Quelles sont donc ces raisons ?
• Nous parlons-là des transferts de compétence scolaire aux intercommunalités qui avancent, et qui dépossèdent tout simplement le maire de la décision concernant sa commune.
• Nous parlons-là des communes nouvelles qui transforment de petites communes en quartiers de grandes unités géographiques (souvent les anciennes intercommunalités) ou de petites villes. Là encore, le maire du petit village n’existant plus, il ne peut plus consentir ou refuser la fermeture. C’est un maire bien différent, éloigné, responsable d’une administration, qui décidera.
• Nous parlons là des conventions ruralités qui continuent de se signer, là aussi sans imposition autoritaire contre les maires, mais plaçant l’élu dans un marché piégé entre maintien de poste et acceptation dans les trois ans de réduction de sites, de fusion géographique de sites de RPI… C’est un comité de pilotage, composé en majorité des représentants administratifs (préfecture, dsden, rectorat...) tous aux ordres d’une logique de diminution des dépenses publiques, et de seulement deux représentants de maires, qui sera à la manœuvre pour négocier/pressurer, et au final convaincre, de la nécessité de fusionner au nom d’une qualité meilleure du service.
• Nous parlons-là d’un contexte de fragilisation qui offre à ces processus une grande efficacité :
-baisses démographiques parce que la population d’une petite commune n’est souvent pas stable.
-Nécessités de mise aux normes des locaux scolaire d’autant plus difficiles à financer que les budgets sont rognés.
-Isolement des maires amenés à prendre des décisions lourdes sans consultation des citoyens (les décisions de passer en communes nouvelles se sont faites hors de toute période électorale),
-arrêt massif des vocations pour être maire aux prochaines élections.

Eurêka ! on peut « en même temps » dire « Pas de fermeture d’école sans accord du maire »... et en même temps fermer quand même puisque, quand il n’existe tout simplement plus, le maire ne décide plus ni d’un accord ni d’un désaccord. Quand il existe encore on fait tout pour lui inculquer l’idée qu’il faut une école pour sa commune plutôt que dans sa commune (Rapport Duran sur les conventions ruralité). Et on obtient un accord désespéré, mais un accord.

Le processus engagé de suppression des écoles qui conduit à l’émergence d’écoles privées sous ou hors contrat, partout où le service public recule de cette façon, a de beaux jours devant lui, malgré l’assurance et le regard droit du président.

Ce processus est d’ailleurs vanté, appuyé par le ministre lui-même, lorsqu’il ose soutenir officiellement la création de l’école privée hors contrat du MEDEF sur Le Mans (Ouest France de cette semaine) comme modèle à développer !

D’où vient cette partie d’échec perdante pour l’école publique, dans laquelle le roi se suicide lui-même ? Lisez les travaux sur lesquels s’appuient ces politiques. Ils proviennent de think tank comme l’institut Montaigne (qui reçoit toutes les félicitations de Jean Michel Blanquer) ou Terra Nova, composés de fondamentalistes libéraux.

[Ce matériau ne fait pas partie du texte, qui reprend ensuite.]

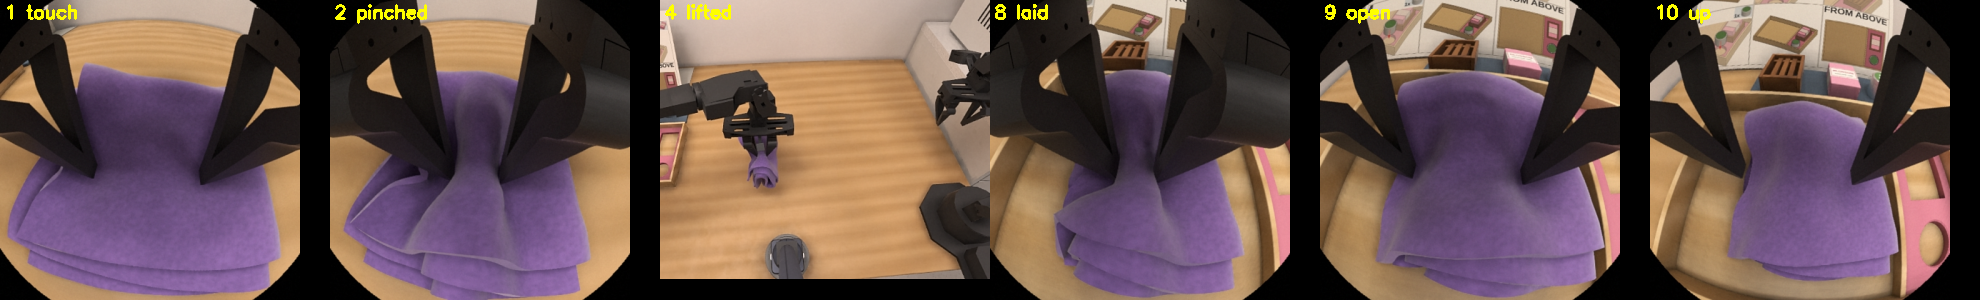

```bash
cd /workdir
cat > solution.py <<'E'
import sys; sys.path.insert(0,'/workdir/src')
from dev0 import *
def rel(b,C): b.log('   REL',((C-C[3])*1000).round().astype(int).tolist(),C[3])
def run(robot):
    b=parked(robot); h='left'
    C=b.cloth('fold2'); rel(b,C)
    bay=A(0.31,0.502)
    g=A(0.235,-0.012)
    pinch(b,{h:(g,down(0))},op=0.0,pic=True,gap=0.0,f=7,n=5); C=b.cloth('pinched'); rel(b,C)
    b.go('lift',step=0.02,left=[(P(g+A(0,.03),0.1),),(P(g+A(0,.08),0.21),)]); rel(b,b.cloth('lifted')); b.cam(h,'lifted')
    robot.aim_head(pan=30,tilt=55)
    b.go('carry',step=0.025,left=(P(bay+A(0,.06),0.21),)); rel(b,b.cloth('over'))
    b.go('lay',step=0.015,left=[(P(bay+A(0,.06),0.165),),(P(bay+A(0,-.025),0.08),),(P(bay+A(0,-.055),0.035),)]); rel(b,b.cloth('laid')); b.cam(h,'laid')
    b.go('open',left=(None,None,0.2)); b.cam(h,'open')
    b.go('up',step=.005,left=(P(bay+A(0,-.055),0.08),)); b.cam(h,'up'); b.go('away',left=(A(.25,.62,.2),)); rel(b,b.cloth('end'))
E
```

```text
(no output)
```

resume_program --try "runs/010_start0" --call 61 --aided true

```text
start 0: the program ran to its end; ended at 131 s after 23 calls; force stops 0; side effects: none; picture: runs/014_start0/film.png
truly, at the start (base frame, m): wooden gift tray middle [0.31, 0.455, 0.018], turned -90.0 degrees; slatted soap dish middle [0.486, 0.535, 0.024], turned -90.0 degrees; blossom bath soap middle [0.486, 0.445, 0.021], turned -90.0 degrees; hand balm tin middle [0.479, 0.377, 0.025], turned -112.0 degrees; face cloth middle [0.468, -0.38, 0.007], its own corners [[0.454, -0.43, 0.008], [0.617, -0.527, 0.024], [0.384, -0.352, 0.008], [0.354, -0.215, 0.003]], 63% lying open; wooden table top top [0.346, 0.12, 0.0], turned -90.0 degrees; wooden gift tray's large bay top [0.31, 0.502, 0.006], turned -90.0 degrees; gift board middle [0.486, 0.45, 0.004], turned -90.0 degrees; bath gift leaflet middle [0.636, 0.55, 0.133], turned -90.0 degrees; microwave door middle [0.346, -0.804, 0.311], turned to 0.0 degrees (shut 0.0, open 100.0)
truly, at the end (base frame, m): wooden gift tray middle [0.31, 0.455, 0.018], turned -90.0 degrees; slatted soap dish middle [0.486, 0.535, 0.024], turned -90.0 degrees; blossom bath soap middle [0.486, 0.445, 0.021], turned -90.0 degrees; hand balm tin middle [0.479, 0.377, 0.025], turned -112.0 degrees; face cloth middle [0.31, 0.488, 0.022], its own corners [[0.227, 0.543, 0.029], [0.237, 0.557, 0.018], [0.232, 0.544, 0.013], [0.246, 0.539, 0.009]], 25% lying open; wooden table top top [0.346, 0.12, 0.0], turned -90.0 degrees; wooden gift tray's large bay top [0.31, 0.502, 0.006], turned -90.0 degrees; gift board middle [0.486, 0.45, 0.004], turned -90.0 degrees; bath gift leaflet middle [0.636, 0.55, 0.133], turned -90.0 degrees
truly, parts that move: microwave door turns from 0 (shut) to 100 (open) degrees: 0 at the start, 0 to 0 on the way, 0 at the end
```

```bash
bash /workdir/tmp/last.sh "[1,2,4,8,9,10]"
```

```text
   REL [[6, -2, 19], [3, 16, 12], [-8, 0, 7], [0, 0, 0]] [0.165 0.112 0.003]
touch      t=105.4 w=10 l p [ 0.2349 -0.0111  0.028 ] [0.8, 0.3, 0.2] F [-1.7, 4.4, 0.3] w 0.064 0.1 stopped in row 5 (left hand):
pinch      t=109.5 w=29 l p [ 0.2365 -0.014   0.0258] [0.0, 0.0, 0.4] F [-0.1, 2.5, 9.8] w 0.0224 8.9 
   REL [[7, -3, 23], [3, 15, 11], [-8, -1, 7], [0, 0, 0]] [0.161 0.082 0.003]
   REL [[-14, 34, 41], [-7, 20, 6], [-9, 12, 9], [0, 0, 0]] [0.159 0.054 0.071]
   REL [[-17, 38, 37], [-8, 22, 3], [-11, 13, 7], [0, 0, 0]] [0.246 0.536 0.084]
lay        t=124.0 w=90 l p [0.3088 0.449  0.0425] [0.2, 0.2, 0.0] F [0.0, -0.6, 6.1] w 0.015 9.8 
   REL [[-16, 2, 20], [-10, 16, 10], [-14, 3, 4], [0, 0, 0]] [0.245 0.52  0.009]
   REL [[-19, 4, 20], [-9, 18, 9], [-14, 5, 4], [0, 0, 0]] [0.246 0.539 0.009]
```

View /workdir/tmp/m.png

Ces lobbyistes fournissent le prêt à penser de notre PDG de la Holding France et de ses agences « Maisons France services » aussi annoncées ce jeudi. De façon transversale à tous les domaines de la fonction publique, éducation, santé, social... la même posture est assumée par les ministres : un discours de principe, de communication, dans lequel
• on compatit à l’injustice dénoncée,
• on accorde confiance aux acteurs de terrain,
• on se targue de visée émancipatrice,
mais qui, dans un jeu de billard à 5 bandes, installe dans le même temps des processus
• de déshumanisation,
• d’oppression,
• de contrôle et de musellement démocratique.

Réveillons l’école. Réveillons-nous, mobilisons-nous, le 1er mai, le 9 mai, le 18 mai à Paris et après.

Ne laissons pas les fossoyeurs de l’École Publique, gratuite et laïque poursuivre plus longtemps et plus avant leur « œuvre » de destruction systématique au profit du privé.

Ne laissons pas « notre ministre » déposséder le pays de son école publique.